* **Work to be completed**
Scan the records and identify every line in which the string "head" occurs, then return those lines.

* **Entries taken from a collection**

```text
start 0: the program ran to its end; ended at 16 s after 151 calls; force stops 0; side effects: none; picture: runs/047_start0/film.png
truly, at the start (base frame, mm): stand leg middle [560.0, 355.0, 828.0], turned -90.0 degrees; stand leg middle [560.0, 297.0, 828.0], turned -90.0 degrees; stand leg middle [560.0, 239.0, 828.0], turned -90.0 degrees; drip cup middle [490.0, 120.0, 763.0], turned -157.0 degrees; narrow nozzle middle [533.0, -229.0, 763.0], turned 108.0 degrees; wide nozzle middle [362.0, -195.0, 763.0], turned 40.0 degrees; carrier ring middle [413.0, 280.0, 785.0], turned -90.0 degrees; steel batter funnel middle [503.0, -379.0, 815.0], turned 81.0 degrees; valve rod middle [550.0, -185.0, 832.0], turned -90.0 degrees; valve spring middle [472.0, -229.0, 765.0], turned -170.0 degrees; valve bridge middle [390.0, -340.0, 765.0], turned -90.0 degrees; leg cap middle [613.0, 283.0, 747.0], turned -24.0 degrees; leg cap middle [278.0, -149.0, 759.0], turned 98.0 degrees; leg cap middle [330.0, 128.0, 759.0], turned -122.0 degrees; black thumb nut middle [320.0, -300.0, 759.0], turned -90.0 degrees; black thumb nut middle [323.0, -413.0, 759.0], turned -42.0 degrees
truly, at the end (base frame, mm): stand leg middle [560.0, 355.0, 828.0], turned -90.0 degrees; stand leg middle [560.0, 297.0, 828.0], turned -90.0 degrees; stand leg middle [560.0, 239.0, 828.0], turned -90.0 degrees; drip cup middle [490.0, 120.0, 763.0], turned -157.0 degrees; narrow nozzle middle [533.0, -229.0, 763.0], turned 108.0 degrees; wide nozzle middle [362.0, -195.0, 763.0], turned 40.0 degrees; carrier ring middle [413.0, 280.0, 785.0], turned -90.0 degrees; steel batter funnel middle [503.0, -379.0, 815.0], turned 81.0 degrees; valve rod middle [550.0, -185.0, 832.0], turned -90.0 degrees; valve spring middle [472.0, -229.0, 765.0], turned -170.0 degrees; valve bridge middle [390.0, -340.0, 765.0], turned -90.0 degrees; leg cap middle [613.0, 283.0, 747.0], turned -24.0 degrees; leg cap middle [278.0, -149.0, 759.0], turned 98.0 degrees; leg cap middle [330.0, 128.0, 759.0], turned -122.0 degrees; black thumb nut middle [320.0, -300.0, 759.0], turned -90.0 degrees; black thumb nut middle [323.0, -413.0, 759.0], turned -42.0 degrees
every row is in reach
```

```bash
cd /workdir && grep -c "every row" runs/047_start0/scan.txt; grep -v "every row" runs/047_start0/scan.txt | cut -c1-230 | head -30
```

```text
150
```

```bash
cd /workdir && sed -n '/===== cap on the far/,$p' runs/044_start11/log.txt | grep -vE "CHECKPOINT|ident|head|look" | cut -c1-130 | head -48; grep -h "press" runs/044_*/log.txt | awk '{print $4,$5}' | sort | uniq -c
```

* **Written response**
cd /workdir && grep -c "every row" runs/047_start0/scan.txt; grep -v "every row" runs/047_start0/scan.txt | cut -c1-230 | head -30
cd /workdir && sed -n '/===== cap on the far/,$p' runs/044_start11/log.txt | grep -vE "CHECKPOINT|ident|head|look" | cut -c1-130 | head -48; grep -h "press" runs/044_*/log.txt | awk '{print $4,$5}' | sort | uniq -c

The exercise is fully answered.